3.1.2. Experimental Setup

We simulate 100 pairs (trials) of 2 s long signals, sampled at 1000 Hz, with directed phase-amplitude interactions from the $\theta$ band ($f_l=6$ Hz) to the $\beta$ band ($f_h=24$ Hz), with a timeshift of 20 ms. We detrend and normalized the simulated signals, before contaminating them with normalized white ($\mathbf{\eta }$) and pink (${\mathbf{\eta }}_p$) noise, as follows:

$${\mathbf{x}}_{\mathbf{\eta }}=\mathbf{x}+{10}^{-\frac{\mathrm{SNR}}{20}}\left(0.6{\mathbf{\eta }}^{\mathbf{x}}+0.4{\mathbf{\eta }}_p^{\mathbf{x}}\right),$$

$${\mathbf{y}}_{\mathbf{\eta }}=\mathbf{y}+{10}^{-\frac{\mathrm{SNR}}{20}}\left(0.6{\mathbf{\eta }}^{\mathbf{y}}+0.4{\mathbf{\eta }}_p^{\mathbf{y}}\right),$$

where the parameter SNR controls the signal to noise ratio. We vary this to simulate low ($\mathrm{SNR}=6$), moderate ($\mathrm{SNR}=3$), and high ($\mathrm{SNR}=1$) noise conditions. For each scenario, we also mix the noisy signals, ${\mathbf{x}}_{\mathbf{\eta }}$ and ${\mathbf{y}}_{\mathbf{\eta }}$, aiming to reproduce the effects of volume conduction, by defining ${\mathbf{x}}_{\mathbf{\eta }}^w=\left(1-\frac{w}{2}\right){\mathbf{x}}_{\mathbf{\eta }}+\left(\frac{w}{2}\right){\mathbf{y}}_{\mathbf{\eta }}$, and ${\mathbf{y}}_{\mathbf{\eta }}^w=\left(1-\frac{w}{2}\right){\mathbf{y}}_{\mathbf{\eta }}+\left(\frac{w}{2}\right){\mathbf{x}}_{\mathbf{\eta }}$, with $w=0.25$ the mixing strength. Then, we downsample ${\mathbf{x}}_{\mathbf{\eta }}^w$ and ${\mathbf{y}}_{\mathbf{\eta }}^w$ by a factor of 4 (we keep only every fourth sample) to 250 Hz, and estimate the directed phase-amplitude interactions present in the data for a square frequency grid ranging from 3 Hz to 45 Hz, in 3 Hz steps, using the three approaches described in Section 2. Finally, to determine whether the estimated interactions are statistically significant, we perform permutation tests based on randomized surrogate trials [19,36] for each evaluated condition and frequency pair.
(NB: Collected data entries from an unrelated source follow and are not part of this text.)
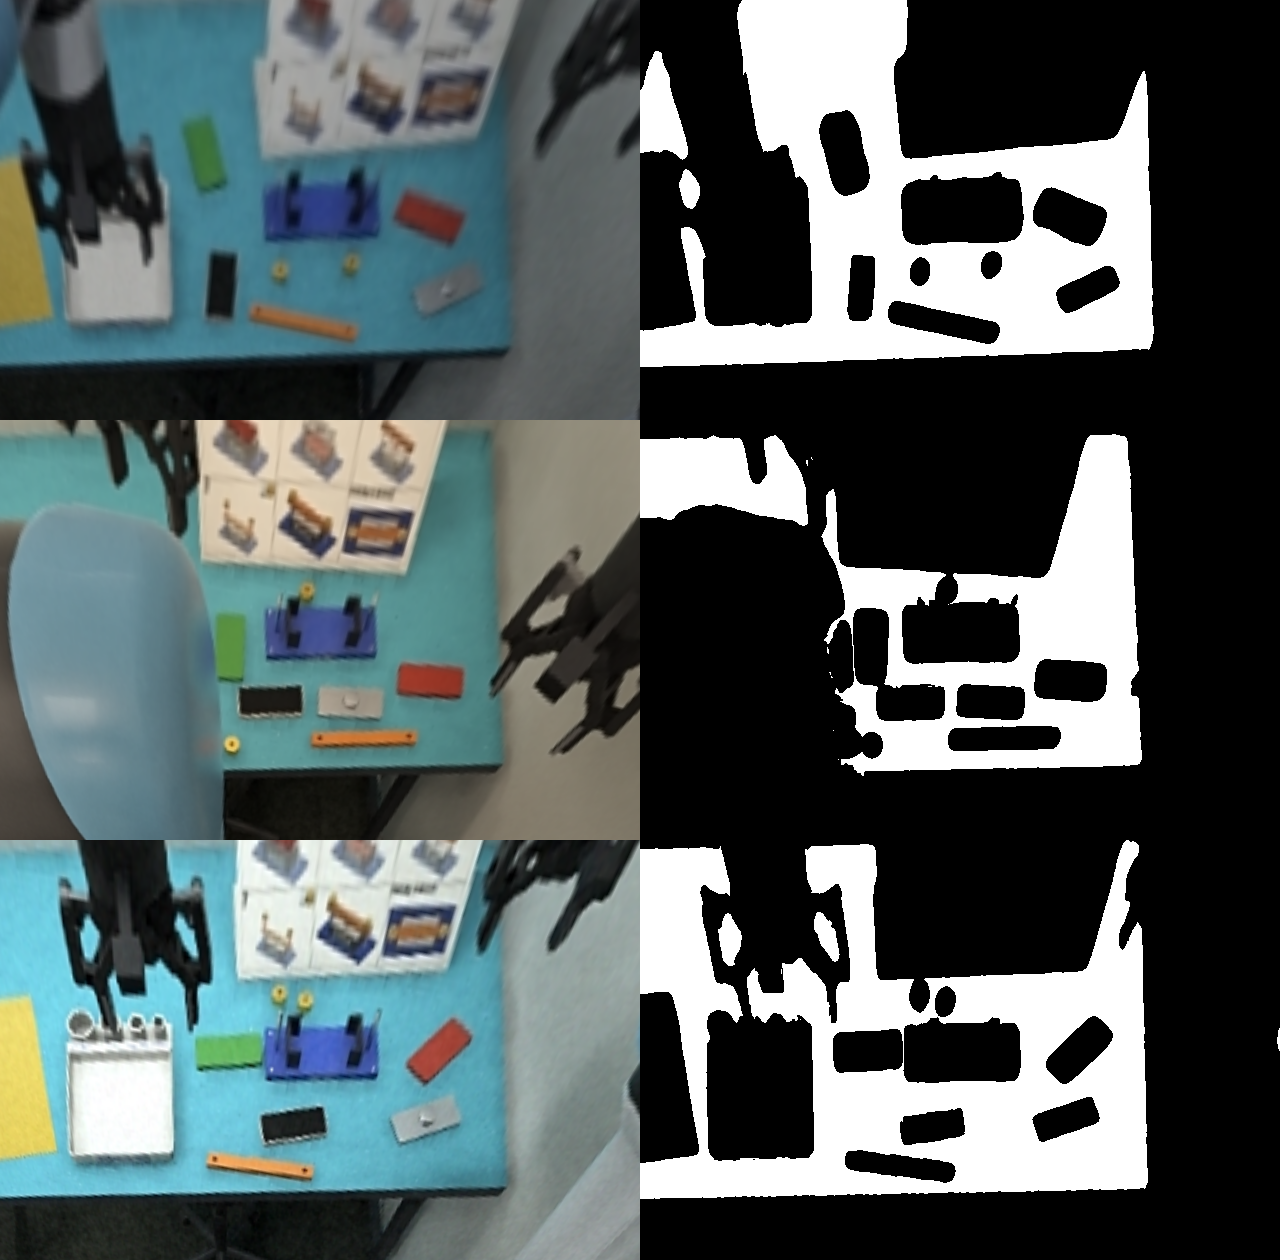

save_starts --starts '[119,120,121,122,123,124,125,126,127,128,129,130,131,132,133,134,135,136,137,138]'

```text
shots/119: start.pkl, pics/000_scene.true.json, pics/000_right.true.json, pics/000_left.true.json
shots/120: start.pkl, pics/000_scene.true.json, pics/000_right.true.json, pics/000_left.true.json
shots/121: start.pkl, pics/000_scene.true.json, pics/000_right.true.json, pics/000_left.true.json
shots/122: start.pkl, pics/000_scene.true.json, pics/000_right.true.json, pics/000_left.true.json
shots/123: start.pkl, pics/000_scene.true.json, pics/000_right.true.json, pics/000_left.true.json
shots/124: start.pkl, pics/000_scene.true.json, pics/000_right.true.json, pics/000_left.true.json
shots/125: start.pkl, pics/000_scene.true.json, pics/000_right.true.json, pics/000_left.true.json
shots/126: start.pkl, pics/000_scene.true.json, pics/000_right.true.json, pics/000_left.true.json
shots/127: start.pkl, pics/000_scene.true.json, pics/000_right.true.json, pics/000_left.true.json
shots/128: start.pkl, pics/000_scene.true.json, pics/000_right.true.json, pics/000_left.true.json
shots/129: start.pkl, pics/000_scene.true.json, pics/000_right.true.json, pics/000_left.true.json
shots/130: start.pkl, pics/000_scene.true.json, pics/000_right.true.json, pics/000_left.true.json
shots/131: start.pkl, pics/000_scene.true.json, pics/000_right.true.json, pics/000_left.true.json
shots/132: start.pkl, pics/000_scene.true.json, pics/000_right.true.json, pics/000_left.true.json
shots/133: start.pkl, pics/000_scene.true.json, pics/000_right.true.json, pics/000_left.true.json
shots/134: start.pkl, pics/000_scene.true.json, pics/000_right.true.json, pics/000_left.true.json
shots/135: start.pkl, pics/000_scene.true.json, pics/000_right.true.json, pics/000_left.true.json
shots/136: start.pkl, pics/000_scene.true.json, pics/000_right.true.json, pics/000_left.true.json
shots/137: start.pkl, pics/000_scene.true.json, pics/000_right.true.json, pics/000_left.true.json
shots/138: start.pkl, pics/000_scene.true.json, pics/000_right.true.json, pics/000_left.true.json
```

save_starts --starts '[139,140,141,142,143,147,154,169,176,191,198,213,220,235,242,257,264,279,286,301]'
The Bonferroni-corrected significance level for the tests is set at $4.4\times {10}^{-5}$.

3.2. Working Memory Data

3.2.1. Database

The database of brain activity during visual working memory [24] consists of the EEG data recorded from twenty-three subjects while they performed a change detection task [25] (https://data.mendeley.com/datasets/j2v7btchdy/2, accessed on 4 September 2021). The subjects had normal or corrected-to-normal vision, and did not have color-vision deficiency. The EEG data were acquired from 64 electrodes (Biosemi ActiveTwo), arranged according to the international 10/20 extended system, at a sampling rate of 2048 Hz. In addition to the EEG data, the database contains recordings from two external electrodes placed on the left and right mastoids, and four EOG channels. The goal of the change-detection task is to remember the colors of a set of squares (the memory array), and then compare them with the colors of a second set of squares (the test array), which appear in the same locations as the first set. The task has three levels: low-, medium-, and high-memory load. Each level has a different number of elements in the memory array: one square (low-memory load), two squares (medium-memory load), and four squares (high-memory load). At the beginning of each task trial, an arrow pointing to the left or right hemifield appears on the screen, signaling to the subject that they must remember only the stimuli that will be displayed on that side of the screen. Next, a memory array is presented for 0.1 s, followed by a retention period of 0.9 s. Afterward, a test array appears, and the subject reports whether the colors of the squares in the memory and test arrays are the same. Figure 3A depicts the task’s experimental paradigm. Each subject performed 96 trials (32 trials for each memory load level). The colors of the squares in the test and memory arrays were different in 50% of the trials.

3.2.2. Preprocessing

First, the data were re-referenced to the average of the recordings from the electrodes located on the mastoids, bandpass-filtered between 0.01 Hz and 20 Hz using an order 2 Butterworth filter, and segmented using a 1.4 s squared window in order to extract the data corresponding to each trial. A trial segment started 0.2 s before the presentation of the memory array. Then, independent component analysis (ICA) was performed on the trial data to eliminate ocular artifacts using the fastICA algorithm, as implemented in the MNE python package, and the EOG information [24]. Next, all trials for which the subjects incorrectly matched the memory and test arrays were dropped from further analysis. Afterward, the 32 channels ($C=32$) depicted in Figure 3B were chosen from the 64 channels contained in the EEG data. Then, the trial data were downsampled by a factor of 2 (only every second sample is kept) to 1024 Hz, and underwent a final segmentation stage to select the part of the retention interval when the subject’s working memories held the stimulus information. To that end, a 0.7 s long time window ($M=717$) was used, starting 0.3 s after the onset of the memory array and ending before the test array appearsedon the screen, as schematized in Figure 3A. Finally, to reduce the effects of volume conduction, the surface Laplacian of each trial was computed through the spherical spline method for source current density estimation [37,38,39].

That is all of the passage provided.